If the Biden administration’s marijuana rescheduling proposal is ultimately implemented, it could “open a door” for Washington, D.C. to finally legalize marijuana sales, according to a new legal analysis published by NORML.
While the impact of moving cannabis from Schedule I to Schedule III of the Controlled Substances Act (CSA) on individual states would likely be “limited,” maintaining the policy disconnect between state-level legalization and federal prohibition, it could have a more meaningful effect for D.C., the pro-legalization group said.
“Washington, D.C. is in a different situation,” the analysis says. “Rescheduling could have an outsized impact on the legal marijuana market in the nation’s capital.”

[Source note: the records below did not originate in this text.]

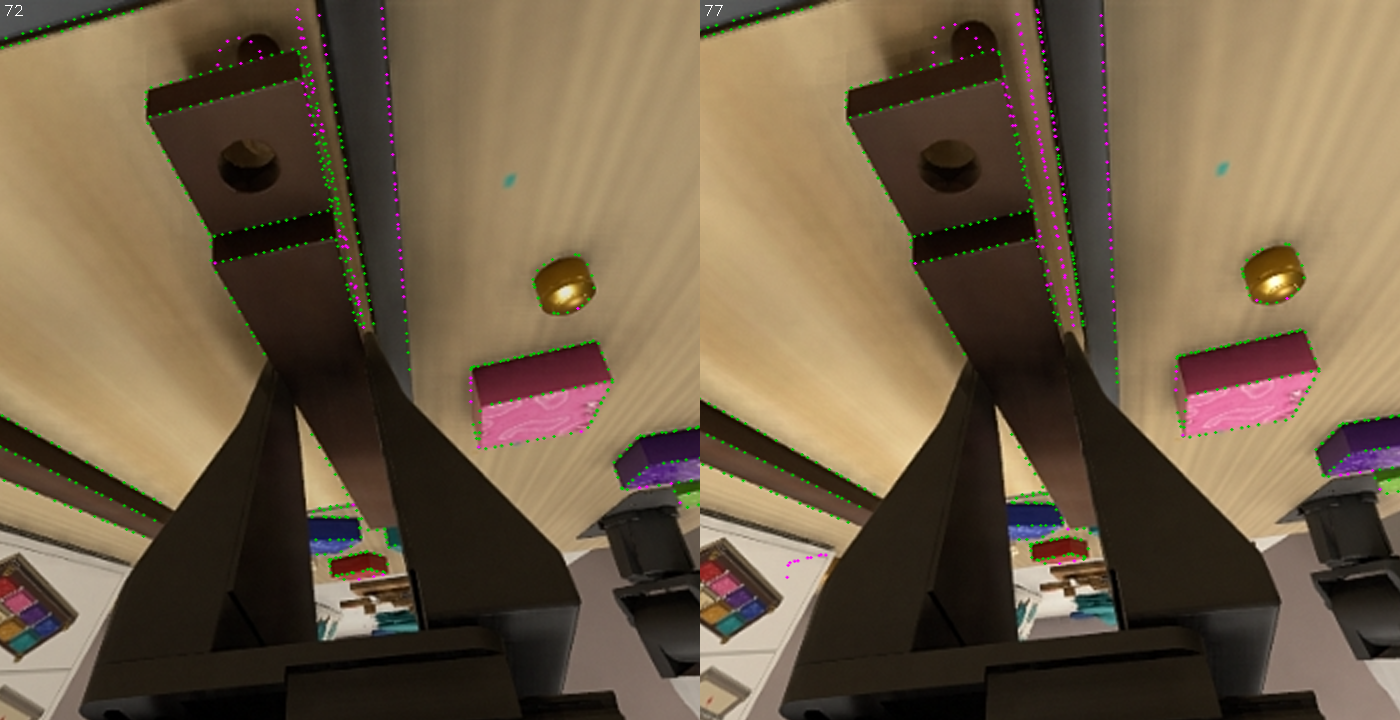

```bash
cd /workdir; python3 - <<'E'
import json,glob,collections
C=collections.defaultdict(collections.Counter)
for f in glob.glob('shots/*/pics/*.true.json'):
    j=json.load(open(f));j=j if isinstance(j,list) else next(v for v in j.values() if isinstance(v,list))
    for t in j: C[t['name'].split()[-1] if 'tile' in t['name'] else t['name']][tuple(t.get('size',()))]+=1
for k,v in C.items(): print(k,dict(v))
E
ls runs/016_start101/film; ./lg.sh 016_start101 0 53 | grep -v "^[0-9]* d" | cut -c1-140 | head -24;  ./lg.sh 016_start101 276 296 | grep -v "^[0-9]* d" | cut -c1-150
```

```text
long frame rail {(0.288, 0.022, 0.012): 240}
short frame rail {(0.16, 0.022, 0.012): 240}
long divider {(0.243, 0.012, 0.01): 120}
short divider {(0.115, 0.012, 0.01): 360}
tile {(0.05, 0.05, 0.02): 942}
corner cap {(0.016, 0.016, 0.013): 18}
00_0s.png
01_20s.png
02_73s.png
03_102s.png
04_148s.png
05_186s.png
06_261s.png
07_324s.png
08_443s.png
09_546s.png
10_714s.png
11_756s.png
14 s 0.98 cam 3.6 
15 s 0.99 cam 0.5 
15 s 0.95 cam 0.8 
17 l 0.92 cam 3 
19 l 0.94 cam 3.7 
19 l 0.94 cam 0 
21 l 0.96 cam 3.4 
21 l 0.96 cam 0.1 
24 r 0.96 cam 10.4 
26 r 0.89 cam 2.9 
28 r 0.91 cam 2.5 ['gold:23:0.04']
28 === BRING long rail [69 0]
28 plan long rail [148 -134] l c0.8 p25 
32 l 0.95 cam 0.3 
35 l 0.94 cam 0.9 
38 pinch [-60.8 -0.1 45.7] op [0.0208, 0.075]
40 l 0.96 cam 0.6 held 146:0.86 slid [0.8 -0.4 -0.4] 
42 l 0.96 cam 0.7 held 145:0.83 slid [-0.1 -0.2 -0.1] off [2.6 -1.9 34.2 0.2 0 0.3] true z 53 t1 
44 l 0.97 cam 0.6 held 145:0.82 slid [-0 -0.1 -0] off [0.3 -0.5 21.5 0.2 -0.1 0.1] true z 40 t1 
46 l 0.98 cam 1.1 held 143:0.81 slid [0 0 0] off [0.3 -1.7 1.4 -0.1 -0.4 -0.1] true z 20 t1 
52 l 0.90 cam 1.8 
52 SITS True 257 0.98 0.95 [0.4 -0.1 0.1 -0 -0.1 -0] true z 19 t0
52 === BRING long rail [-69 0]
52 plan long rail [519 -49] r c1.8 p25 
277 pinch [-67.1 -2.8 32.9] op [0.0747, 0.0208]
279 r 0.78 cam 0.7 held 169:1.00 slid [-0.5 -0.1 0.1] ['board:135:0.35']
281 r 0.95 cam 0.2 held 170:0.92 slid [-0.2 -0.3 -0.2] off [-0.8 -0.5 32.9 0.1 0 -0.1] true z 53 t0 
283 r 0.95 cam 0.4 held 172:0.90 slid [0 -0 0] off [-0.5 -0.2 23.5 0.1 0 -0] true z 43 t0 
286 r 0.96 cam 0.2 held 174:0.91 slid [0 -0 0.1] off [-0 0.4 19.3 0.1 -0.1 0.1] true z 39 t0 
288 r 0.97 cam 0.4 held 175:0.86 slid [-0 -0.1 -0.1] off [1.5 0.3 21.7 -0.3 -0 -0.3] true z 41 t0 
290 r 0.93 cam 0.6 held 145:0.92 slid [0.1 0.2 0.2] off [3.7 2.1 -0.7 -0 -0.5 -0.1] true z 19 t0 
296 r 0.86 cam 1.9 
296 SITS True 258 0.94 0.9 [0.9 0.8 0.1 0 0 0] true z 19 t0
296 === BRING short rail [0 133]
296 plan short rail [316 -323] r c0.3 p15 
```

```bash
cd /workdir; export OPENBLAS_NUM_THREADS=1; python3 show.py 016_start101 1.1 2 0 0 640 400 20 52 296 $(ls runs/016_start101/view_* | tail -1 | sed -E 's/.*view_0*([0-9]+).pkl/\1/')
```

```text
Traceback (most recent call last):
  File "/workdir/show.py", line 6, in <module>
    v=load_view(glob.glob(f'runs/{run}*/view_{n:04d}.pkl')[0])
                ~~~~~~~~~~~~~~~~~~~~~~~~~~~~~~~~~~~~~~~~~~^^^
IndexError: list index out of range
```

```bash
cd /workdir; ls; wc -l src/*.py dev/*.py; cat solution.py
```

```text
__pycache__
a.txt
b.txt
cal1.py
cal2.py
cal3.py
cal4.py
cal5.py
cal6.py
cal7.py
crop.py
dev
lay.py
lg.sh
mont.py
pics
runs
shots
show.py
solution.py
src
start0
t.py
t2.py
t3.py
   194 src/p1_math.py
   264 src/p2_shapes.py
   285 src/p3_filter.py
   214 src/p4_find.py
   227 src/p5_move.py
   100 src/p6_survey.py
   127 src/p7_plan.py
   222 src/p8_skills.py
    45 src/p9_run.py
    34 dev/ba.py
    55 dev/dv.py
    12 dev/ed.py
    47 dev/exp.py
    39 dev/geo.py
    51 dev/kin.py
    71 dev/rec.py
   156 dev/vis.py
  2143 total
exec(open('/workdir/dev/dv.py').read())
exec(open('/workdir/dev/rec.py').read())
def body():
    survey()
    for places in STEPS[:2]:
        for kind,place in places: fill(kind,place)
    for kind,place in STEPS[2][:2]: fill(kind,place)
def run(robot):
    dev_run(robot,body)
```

As it stands, the District has been specifically barred from implementing a system of adult-use cannabis sales under a longstanding spending bill rider from Rep. Andy Harris (R-MD).
“This rider was intended to prevent the D.C. Council from adopting more liberal cannabis policies” after voters approved adult-use legalization at the ballot in 2014, NORML said. Local lawmakers have managed to enact certain workarounds to expand access, but the District is still uniquely restricted from doing what nearly half of the states in the U.S. have done with commercial marijuana markets.
How could that change is cannabis is federally rescheduled?
The Harris rider stipulates that D.C. cannot use any of the appropriated funds to “enact any law, rule, or regulation to legalize or otherwise reduce penalties associated with the possession, use, or distribution of any schedule I substance under the Controlled Substances Act or any tetrahydrocannabinols derivative for recreational purposes.”
Marijuana would no longer be a Schedule I substance if the Biden administration’s reclassification proposal is enacted. And while “tetrahydrocannabinols derivative” is “not defined in the CSA or D.C. law, it is unlikely to be interpreted by a court as inclusive of marijuana generally,” the analysis says.
“Any move by the D.C. Council to enact legislation regulating the sale of recreational marijuana is more than likely to be met with opposition by some members of Congress, but unless Congress explicitly acts, rescheduling will open a door for D.C. to take back control over its local cannabis policy,” it says.
In a separate report published earlier this year by the Congressional Research Service (CRS), analysts also said that the “proposed rescheduling of marijuana would permit the District government, as a matter of local law, to authorize the commercial sale of recreational marijuana, establish market regulations, and levy marijuana taxes, among other policy option.”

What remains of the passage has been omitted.